Cardinal Winning and Scottish Politics
Shortly after Archbishop O’Brien was made a cardinal, there appeared in the bookshops a biography of his predecessor Thomas Winning, by Stephen McGinty. The extracts which appeared in The Herald point to a series of problems during Winning’s reign as Archbishop of Glasgow.
When he became auxiliary bishop in that diocese in 1971, its debt stood at £484000. However, by 1988 the deficit reached £4 million, and various reasons, including high interest rates and a number of building projects, were presented to parishioners, but the largest single item was missing from the list – the £3.8 million which had been spent on the archdiocesan offices. By 1993 the deficit had reached £12.8 million and McGinty claims that the archdiocese was on “the brink of bankruptcy”. He comments on a meeting of priests called to receive an explanation of the disastrous financial position: “Had a majority or even a powerful majority displayed a lack of confidence in Winning and written to the Papal Nuncio or the Congregation of Bishops expressing such sentiments, he may have been removed”.
“As the debt rose,” McGinty tells us, “so did Winning’s plea for parishioners to dig deeper”. And many of them did; there was an elderly woman who appeared in the diocesan office with £743 in loose notes and a Clydebank woman who posted a cheque for nearly £28 000, which she had obtained from the sale of her house. Such is the foolish devotion of the Roman Catholic faithful, and it is particularly pathetic in view of the Cardinal’s unwillingness to move out of his luxurious villa in one of Glasgow’s leafy suburbs, as one of his financial advisers suggested.
It is rather surprising, in view of the large number of Scottish Roman Catholics who have been Labour Members of Parliament that Winning should have claimed: “Donald Dewar and all those fellows were bigots”. It would seem that Winning was expressing his frustration that not enough of these Roman Catholic MPs had been promoted as far as he felt he had the right to expect. And it is significant that, after a controversy with the Prime Minister out of which neither of them emerged with credit, Tony Blair described the Cardinal privately as an untrustworthy character. McGinty adds: “Winning himself was no longer the diehard Labour cheerleader that people assumed; instead, he had uncoupled himself from the party’s bandwagon and had already begun rolling towards the Scottish National Party”.

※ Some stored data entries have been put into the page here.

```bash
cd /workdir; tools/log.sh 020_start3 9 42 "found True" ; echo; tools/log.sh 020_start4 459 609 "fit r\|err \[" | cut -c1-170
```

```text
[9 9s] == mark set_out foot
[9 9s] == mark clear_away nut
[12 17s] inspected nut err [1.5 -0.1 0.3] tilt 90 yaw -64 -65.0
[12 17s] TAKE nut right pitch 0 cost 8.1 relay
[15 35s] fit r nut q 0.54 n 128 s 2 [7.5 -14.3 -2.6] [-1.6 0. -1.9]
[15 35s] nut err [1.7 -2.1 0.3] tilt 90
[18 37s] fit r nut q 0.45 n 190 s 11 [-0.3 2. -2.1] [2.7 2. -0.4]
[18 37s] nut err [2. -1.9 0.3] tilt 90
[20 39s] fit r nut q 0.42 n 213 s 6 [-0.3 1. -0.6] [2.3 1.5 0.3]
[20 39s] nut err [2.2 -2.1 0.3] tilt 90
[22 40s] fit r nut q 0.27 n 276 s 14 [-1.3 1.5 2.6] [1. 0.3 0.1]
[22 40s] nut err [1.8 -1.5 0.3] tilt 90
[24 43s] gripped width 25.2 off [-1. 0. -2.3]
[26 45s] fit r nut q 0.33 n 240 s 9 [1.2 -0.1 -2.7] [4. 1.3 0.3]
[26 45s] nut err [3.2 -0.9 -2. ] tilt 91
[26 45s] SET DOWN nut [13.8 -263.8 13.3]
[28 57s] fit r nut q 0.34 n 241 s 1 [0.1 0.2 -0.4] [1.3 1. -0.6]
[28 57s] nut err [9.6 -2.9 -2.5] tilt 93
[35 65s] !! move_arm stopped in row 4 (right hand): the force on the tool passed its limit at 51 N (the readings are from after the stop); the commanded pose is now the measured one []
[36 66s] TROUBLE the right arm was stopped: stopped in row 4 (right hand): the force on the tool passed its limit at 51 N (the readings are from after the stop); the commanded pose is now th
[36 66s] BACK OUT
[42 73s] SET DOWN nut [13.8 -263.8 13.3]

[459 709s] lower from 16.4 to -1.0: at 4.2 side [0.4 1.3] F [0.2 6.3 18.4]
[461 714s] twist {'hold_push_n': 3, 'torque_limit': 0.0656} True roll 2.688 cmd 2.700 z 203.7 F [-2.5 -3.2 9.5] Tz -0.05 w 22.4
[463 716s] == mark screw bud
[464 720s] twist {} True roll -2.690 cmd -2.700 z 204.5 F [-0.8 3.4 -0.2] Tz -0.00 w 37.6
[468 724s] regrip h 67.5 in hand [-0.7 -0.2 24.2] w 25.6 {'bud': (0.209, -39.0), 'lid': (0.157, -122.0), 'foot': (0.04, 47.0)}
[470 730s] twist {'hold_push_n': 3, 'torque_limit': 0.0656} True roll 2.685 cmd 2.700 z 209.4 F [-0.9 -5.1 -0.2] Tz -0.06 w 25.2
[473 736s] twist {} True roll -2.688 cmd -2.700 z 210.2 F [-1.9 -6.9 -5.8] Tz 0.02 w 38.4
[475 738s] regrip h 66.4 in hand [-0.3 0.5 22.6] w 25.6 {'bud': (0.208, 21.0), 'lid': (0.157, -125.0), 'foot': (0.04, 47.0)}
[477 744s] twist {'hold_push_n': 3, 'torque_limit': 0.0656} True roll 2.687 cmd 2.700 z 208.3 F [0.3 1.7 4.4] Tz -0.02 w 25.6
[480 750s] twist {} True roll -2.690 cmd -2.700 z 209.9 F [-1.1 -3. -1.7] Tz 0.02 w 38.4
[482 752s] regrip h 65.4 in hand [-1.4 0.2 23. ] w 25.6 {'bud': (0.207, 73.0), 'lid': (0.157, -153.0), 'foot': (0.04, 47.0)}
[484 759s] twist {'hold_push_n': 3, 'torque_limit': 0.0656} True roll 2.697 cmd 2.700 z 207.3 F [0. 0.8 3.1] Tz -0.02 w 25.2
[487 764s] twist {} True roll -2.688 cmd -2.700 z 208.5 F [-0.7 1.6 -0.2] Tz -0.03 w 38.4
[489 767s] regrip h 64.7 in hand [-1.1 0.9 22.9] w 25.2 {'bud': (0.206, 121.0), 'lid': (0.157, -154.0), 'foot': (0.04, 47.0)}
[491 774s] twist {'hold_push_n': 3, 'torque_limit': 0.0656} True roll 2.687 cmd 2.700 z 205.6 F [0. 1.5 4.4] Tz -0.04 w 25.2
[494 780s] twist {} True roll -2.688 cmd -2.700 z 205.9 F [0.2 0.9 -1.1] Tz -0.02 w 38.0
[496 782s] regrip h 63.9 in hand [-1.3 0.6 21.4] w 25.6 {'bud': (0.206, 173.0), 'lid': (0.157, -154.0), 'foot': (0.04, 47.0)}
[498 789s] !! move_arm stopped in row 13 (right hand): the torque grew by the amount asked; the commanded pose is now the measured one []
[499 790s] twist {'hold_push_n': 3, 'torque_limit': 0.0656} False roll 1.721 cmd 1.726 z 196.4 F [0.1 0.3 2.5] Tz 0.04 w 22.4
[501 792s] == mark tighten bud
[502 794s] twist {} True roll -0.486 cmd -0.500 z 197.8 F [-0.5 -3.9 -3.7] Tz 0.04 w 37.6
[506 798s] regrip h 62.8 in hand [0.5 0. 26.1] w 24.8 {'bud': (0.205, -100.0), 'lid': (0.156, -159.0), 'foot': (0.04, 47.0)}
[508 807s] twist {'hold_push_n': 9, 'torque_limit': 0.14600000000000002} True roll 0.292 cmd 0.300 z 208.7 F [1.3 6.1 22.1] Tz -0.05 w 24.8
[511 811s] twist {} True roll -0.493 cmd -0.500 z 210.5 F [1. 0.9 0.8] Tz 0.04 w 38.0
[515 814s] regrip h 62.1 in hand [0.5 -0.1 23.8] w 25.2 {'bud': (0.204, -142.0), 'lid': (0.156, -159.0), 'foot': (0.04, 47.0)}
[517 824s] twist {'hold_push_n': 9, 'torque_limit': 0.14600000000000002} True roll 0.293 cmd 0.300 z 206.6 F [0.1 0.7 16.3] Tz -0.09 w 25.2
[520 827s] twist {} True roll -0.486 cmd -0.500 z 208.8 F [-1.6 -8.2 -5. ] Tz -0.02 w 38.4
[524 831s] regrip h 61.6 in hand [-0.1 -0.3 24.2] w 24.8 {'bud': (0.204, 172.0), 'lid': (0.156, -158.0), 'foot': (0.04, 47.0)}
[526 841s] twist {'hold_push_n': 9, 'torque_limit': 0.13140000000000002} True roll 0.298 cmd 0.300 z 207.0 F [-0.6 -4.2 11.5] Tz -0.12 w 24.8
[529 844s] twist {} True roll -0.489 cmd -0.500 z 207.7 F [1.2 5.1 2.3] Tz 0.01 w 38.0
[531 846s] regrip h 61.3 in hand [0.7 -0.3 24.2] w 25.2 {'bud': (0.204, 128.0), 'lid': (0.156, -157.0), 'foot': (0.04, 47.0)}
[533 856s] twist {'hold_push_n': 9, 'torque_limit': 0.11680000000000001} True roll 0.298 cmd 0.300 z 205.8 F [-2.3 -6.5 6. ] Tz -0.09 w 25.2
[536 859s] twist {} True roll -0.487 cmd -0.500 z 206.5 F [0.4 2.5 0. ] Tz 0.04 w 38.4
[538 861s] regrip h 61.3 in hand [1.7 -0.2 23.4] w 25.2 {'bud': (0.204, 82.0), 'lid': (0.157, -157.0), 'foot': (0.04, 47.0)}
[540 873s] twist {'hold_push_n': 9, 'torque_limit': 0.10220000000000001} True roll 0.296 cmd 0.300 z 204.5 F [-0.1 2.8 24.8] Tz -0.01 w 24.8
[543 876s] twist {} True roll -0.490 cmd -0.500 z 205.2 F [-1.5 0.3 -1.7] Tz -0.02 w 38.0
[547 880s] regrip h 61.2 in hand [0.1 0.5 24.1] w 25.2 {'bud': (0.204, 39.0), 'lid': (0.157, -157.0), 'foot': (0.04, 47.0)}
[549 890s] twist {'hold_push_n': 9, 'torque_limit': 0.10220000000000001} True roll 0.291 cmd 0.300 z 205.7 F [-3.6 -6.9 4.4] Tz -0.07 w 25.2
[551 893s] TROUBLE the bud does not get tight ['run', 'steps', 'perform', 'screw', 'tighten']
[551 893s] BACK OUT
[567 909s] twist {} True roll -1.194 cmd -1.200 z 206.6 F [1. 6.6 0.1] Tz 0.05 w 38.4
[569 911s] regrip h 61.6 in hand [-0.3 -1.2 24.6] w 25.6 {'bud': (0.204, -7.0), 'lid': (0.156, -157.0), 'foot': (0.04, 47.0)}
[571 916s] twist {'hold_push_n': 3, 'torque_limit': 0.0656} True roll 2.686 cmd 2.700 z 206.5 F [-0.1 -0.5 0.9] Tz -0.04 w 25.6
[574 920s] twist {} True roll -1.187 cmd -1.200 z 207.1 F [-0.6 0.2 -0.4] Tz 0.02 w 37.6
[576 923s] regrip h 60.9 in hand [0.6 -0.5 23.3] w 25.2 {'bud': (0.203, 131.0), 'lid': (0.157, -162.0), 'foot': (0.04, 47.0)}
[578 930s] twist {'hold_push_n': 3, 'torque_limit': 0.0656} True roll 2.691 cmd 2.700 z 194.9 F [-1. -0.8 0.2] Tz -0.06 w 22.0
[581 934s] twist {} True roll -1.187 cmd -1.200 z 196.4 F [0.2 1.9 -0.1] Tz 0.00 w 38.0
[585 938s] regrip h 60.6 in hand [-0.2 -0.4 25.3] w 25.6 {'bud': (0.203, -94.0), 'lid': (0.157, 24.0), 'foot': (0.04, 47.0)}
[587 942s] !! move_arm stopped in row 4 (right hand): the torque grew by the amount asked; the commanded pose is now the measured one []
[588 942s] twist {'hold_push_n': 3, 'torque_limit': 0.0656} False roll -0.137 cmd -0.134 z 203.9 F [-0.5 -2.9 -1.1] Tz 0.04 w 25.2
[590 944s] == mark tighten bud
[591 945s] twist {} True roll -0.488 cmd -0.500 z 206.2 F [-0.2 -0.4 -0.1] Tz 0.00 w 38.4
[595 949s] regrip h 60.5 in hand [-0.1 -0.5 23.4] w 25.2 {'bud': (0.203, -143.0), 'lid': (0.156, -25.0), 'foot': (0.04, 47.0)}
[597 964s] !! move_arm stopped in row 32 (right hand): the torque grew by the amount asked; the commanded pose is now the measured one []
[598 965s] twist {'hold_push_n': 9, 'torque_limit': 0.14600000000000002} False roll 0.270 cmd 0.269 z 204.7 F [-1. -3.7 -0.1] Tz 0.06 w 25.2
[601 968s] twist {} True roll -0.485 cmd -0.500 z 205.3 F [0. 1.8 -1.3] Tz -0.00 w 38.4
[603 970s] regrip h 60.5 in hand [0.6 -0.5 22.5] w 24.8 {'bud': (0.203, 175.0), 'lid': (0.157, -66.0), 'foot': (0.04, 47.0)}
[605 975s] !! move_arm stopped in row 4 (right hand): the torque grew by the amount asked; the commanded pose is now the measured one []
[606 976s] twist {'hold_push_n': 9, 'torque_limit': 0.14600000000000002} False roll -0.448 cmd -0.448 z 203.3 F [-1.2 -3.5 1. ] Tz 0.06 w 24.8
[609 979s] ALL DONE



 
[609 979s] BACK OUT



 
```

Ominously, the then SNP leader Alex Salmond is quoted as expressing to Winning “his ambition to remove all trace of anti-Catholicism from the party and to provide a natural alternative to Labour”. One fears that what is represented as the removal of “anti-Catholicism” represents in reality a move to a pro-Roman-Catholic position. No doubt it is in the light of this move that we ought to view the sycophantic remarks of the present SNP leader John Swinney following the announcement that O’Brien was to be made a cardinal: “Archbishop O’Brien’s elevation . . . marks an historic moment for our nation. He has already shown himself to be a man of true faith, working tirelessly for all the people of Scotland. His commitment to his nation is beyond doubt and as cardinal I know he will prove to be a powerful and persuasive campaigner for compassion. As we watch the ceremony in the Vatican, all of Scotland will feel pride in seeing Archbishop O’Brien become cardinal.” However, some Scots felt no pride in the matter. It has to be said that their position was not only more scriptural, it was more realistic.
When Cardinal Thomas Winning died, Archbishop Keith O’Brien described him as “a giant among church leaders and in many ways the voice of Christianity in Scotland”. After his own elevation as cardinal, Mr O’Brien declared that one of the two aims on which he wished to concentrate was the “re-Christianising of Scotland” against the rising tide of secularism. His other aim was to underline the importance of the family and married life at a time when divorce is prevalent and so many young people prefer to cohabit unwed (Stephen McGinty, The Scotsman, 23 October 2003).
Whether or not the priests of Rome in Scotland have contributed as a class to the promotion of the sanctity of marriage and of personal relationships is open to question. Certainly the Cardinal’s idea of re-Christianising Scotland is far removed from the permeation of Scottish society with the doctrines and principles and practices of the gospel of Jesus Christ, which the sixteenth-century Reformation planted firmly in the land and which gave this land its Christian character. Mr O’Brien would like to make people more aware of Scotland’s Christian history, which he traces back 1600 years to Ninian, but this will involve him in giving it a gloss favourable to the ecclesiastical system thoroughly discredited at the time of the Reformation. His intended talks with the Scottish Executive and his proposed stout defence of Roman Catholic schooling will be governed by his contention that “Roman Catholicism” is the equivalent of “authentic Christianity”.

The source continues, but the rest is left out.